FEBRUARY 26, 2007

The Riverside Club and Freihofer Bakery stand on the bank of the Hudson in Troy's Lansingburgh section, the oldest village in America and onetime home of Herman Melville.

The bakery, built in 1913, employed generations of Trojans. Built in 1895, the shingle-style Riverside Club was once the scene of bowling and boating parties.

TheTroy History Action Network has waged a seven year crusade to preserve the bakery and club. Preservationists seemed to suffer a crushing defeat on May 13, 2005, when the Troy Planning Commission declined to recommend that the City Council recognize the buildings to be landmarks. On the next day, the buildings' owner, a subsidiary of the George Weston Company, filed for a demolition

ABOVE: The Freihofer Bakery and Riverside Club in 2004.

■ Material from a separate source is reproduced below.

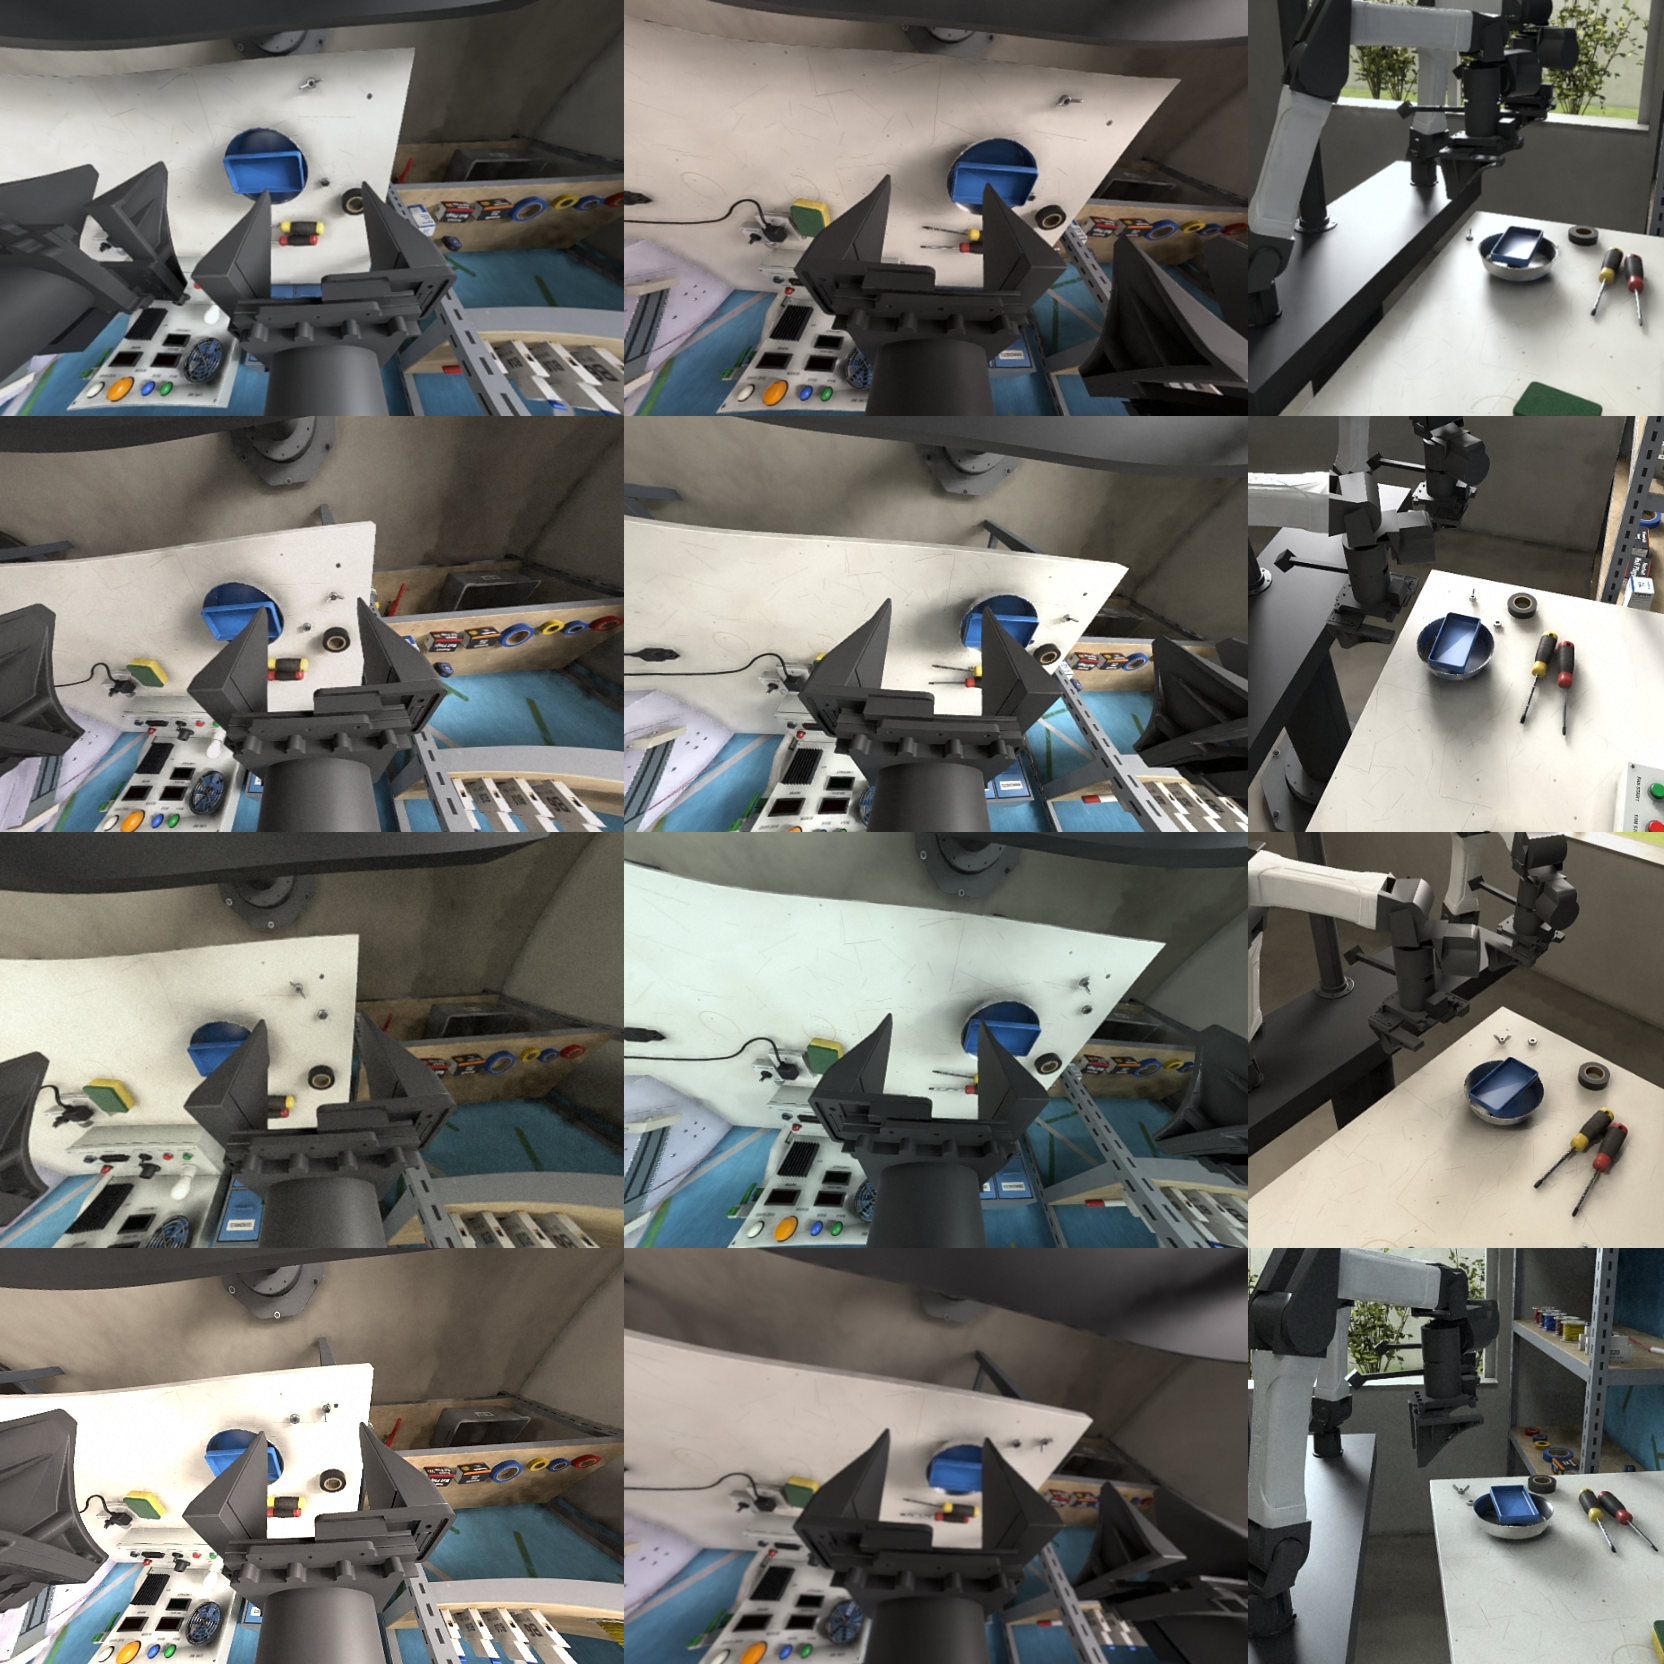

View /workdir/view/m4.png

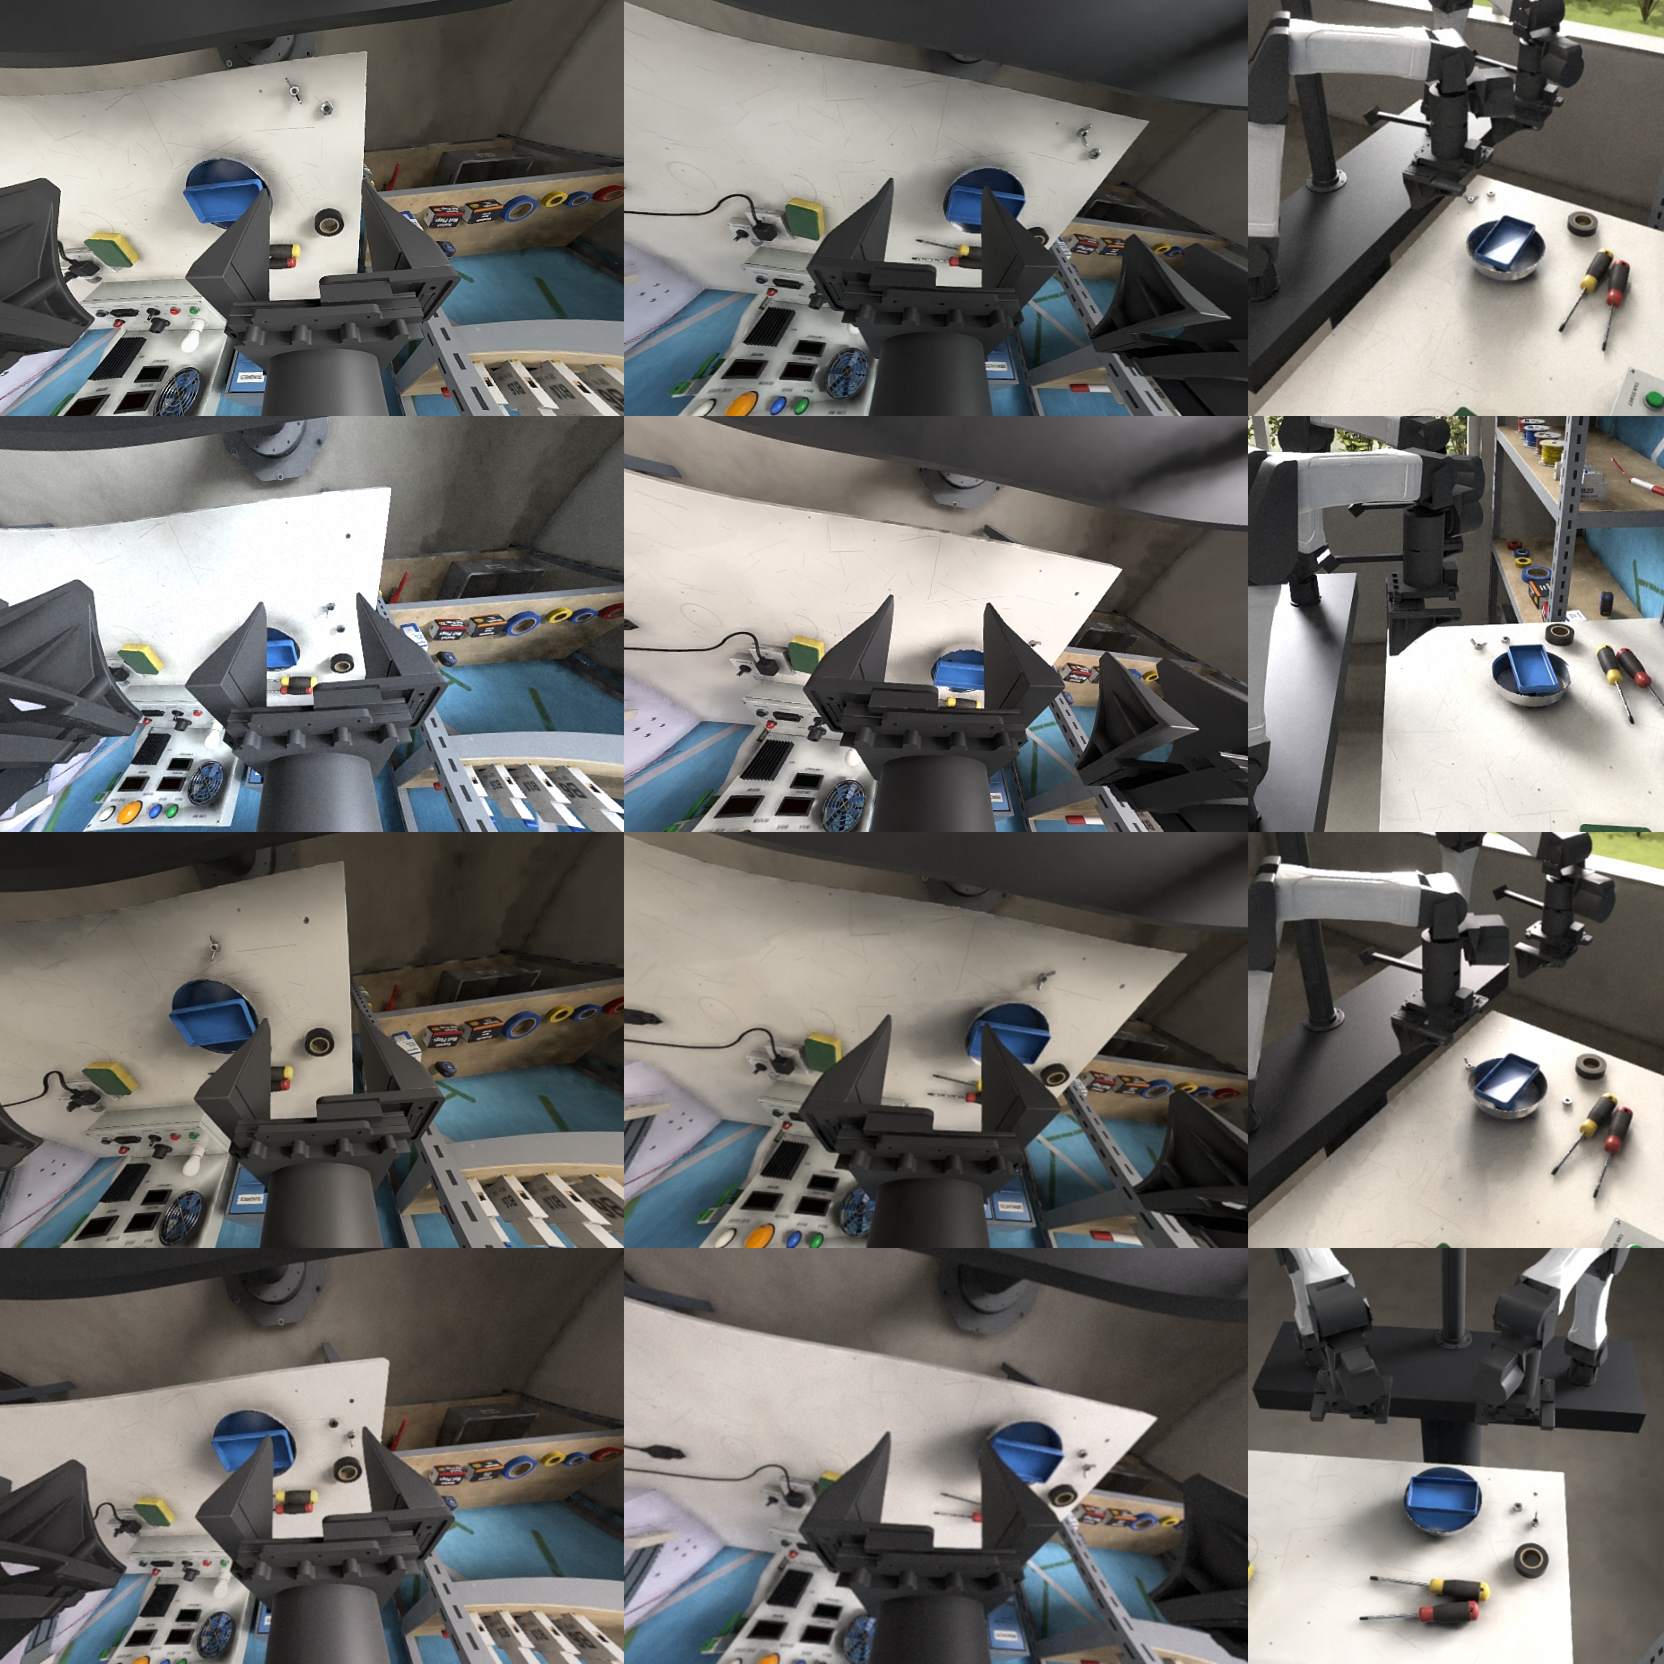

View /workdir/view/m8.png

BELOW: The Bakery and Club circa 1915

However, Judge James Canfield granted preservationists a stay and eventually ruled that, because demolitions potentially have environmental effects, they must have public hearings and state environmental quality reviews so that environmental impacts can be avoided or mitigated. A year of legal proceedings followed.

In December 2006 the New York State Appellate Court ruled that the Troy City Code in effect at the time of the application did not require demolition permit applicants to undertake a state environmental quality review that considered historic significance. Ironically, Troy had subsequently revised its code to require environmental review. However, the court ruled that the new requirement did not apply retroactively and reinstated the demolition permit, with the result that the buildings could be demolished with 60 days .

The New York State Preservation League has filed an appeal on behalf of the Troy preservationists and obtained a stay pending a decision about whether to hear the case. A proposal to purchase and reuse both buildings has also been submitted.